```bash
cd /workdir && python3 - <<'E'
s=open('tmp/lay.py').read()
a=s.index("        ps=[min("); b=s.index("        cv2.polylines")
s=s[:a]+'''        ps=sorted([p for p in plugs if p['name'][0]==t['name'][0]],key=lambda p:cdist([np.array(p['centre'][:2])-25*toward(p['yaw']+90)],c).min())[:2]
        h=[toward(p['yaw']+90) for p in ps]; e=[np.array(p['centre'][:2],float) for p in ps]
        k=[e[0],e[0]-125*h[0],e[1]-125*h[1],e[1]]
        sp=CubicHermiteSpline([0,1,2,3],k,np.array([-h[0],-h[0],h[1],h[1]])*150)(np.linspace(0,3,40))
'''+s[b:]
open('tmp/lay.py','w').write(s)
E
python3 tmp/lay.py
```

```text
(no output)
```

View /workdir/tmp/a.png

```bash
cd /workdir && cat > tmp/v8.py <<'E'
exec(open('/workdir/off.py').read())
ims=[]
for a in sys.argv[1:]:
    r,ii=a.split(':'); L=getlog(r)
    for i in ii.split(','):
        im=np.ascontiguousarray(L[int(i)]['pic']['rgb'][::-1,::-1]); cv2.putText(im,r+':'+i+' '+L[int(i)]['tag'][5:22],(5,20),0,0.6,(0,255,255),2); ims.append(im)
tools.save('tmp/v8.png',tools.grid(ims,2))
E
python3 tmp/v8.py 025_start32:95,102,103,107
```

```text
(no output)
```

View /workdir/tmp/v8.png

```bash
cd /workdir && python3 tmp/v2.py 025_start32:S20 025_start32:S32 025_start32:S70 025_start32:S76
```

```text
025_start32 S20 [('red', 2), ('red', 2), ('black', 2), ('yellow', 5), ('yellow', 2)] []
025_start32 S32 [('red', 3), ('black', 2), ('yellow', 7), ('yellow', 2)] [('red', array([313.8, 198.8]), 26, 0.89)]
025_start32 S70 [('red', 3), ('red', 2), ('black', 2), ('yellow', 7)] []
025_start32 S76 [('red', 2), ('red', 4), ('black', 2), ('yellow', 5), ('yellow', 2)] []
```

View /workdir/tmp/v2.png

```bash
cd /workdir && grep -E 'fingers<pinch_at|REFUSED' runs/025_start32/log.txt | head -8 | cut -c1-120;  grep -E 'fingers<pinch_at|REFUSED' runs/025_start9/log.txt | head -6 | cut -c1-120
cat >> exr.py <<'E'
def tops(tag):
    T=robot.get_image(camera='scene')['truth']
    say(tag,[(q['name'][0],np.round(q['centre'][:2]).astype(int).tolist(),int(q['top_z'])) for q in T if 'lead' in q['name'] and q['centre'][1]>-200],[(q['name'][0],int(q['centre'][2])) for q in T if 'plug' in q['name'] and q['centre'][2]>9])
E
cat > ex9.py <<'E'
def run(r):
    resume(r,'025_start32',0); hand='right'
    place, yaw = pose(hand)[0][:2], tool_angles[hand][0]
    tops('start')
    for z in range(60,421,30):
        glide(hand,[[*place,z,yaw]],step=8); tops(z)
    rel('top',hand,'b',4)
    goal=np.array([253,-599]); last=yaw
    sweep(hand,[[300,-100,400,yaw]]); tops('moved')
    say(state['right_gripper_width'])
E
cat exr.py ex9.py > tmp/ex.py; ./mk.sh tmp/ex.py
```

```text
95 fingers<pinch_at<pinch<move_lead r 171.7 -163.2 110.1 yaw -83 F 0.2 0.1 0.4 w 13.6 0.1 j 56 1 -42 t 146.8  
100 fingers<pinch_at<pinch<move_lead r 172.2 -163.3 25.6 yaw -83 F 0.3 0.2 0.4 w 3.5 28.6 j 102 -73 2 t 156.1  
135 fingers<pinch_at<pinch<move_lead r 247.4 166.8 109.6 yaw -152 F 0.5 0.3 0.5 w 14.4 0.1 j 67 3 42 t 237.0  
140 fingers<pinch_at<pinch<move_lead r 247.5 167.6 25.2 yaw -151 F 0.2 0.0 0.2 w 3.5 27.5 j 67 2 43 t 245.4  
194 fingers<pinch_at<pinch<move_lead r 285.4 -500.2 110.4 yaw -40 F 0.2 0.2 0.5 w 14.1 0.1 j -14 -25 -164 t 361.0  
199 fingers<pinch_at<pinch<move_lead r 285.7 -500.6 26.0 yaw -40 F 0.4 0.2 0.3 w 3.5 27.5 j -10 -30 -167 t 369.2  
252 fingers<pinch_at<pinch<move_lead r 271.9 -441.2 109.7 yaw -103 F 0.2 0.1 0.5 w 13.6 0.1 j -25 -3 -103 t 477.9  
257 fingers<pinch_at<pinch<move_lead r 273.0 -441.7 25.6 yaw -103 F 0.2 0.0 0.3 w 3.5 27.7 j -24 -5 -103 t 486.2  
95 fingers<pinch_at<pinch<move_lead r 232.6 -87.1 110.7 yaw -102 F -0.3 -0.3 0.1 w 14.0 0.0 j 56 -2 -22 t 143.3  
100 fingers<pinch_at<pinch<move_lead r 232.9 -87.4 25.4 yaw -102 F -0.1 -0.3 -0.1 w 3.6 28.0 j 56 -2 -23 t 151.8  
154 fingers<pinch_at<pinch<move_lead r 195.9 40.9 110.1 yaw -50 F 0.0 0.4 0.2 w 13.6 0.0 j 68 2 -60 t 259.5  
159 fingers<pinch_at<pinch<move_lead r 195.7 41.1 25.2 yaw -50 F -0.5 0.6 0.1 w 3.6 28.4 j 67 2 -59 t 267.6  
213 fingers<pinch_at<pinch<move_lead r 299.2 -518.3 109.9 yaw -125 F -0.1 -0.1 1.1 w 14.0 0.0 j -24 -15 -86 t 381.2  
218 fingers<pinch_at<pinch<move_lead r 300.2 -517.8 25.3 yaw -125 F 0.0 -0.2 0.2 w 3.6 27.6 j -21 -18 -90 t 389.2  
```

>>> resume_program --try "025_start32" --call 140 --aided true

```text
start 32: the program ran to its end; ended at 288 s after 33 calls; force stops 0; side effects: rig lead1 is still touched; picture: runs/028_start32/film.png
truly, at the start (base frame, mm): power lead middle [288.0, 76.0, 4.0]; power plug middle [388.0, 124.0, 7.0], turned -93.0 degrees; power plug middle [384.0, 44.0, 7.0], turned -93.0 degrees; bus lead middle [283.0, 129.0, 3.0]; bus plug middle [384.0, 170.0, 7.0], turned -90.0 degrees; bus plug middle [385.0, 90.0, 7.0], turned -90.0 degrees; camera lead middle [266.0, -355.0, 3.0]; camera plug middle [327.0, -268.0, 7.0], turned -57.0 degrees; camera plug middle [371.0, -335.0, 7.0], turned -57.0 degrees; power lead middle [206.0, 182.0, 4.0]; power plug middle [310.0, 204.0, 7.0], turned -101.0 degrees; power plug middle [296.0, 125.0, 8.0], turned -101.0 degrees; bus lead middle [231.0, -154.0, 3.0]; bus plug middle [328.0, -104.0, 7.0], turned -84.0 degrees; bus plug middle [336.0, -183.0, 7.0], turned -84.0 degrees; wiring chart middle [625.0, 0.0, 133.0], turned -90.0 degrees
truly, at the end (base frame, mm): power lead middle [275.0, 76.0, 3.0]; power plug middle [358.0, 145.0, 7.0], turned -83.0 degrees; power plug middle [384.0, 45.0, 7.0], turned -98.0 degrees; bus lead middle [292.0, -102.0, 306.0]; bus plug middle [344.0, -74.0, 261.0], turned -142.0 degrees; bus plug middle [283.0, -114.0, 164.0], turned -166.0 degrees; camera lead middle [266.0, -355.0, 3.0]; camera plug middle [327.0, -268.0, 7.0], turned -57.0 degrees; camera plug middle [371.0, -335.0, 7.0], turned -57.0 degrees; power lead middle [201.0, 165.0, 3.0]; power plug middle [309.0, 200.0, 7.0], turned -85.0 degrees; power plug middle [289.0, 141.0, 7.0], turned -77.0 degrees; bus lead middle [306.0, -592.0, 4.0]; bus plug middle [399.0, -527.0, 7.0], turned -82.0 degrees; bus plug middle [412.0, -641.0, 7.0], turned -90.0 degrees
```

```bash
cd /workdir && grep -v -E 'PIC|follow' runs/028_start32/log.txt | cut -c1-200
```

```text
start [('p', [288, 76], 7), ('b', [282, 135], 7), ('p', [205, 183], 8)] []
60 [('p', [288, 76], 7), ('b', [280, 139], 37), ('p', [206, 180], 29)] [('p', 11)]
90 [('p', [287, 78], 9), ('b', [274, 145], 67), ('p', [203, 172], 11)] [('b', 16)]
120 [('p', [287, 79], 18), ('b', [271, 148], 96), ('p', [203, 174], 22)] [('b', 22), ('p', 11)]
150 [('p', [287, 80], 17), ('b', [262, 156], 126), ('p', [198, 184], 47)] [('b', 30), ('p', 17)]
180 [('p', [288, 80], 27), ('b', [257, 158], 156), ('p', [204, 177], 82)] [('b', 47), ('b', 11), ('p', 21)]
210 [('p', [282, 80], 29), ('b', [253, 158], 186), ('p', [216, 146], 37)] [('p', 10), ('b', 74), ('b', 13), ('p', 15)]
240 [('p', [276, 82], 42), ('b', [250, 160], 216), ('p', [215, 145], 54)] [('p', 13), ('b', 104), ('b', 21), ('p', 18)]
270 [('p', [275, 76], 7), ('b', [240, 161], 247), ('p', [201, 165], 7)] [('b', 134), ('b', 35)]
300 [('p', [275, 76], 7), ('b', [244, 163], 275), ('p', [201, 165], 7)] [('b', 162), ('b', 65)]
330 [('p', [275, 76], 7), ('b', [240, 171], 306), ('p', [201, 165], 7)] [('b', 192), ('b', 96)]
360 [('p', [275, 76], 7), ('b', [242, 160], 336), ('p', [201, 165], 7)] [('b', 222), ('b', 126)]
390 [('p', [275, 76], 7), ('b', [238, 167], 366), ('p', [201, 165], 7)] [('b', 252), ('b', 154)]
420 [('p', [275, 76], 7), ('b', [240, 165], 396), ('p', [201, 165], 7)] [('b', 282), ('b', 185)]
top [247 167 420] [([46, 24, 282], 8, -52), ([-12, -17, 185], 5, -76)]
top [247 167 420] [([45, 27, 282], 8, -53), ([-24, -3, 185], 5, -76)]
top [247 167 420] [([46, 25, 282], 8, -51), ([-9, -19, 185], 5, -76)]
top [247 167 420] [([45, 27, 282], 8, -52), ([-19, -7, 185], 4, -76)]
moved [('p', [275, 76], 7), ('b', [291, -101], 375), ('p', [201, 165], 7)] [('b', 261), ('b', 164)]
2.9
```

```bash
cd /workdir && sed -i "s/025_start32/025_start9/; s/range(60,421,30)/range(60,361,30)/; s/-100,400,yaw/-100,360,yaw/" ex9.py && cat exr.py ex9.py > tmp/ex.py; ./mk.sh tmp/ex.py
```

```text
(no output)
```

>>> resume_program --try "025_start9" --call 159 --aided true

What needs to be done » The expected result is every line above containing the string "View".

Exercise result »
View /workdir/tmp/a.png
View /workdir/tmp/v8.png
View /workdir/tmp/v2.png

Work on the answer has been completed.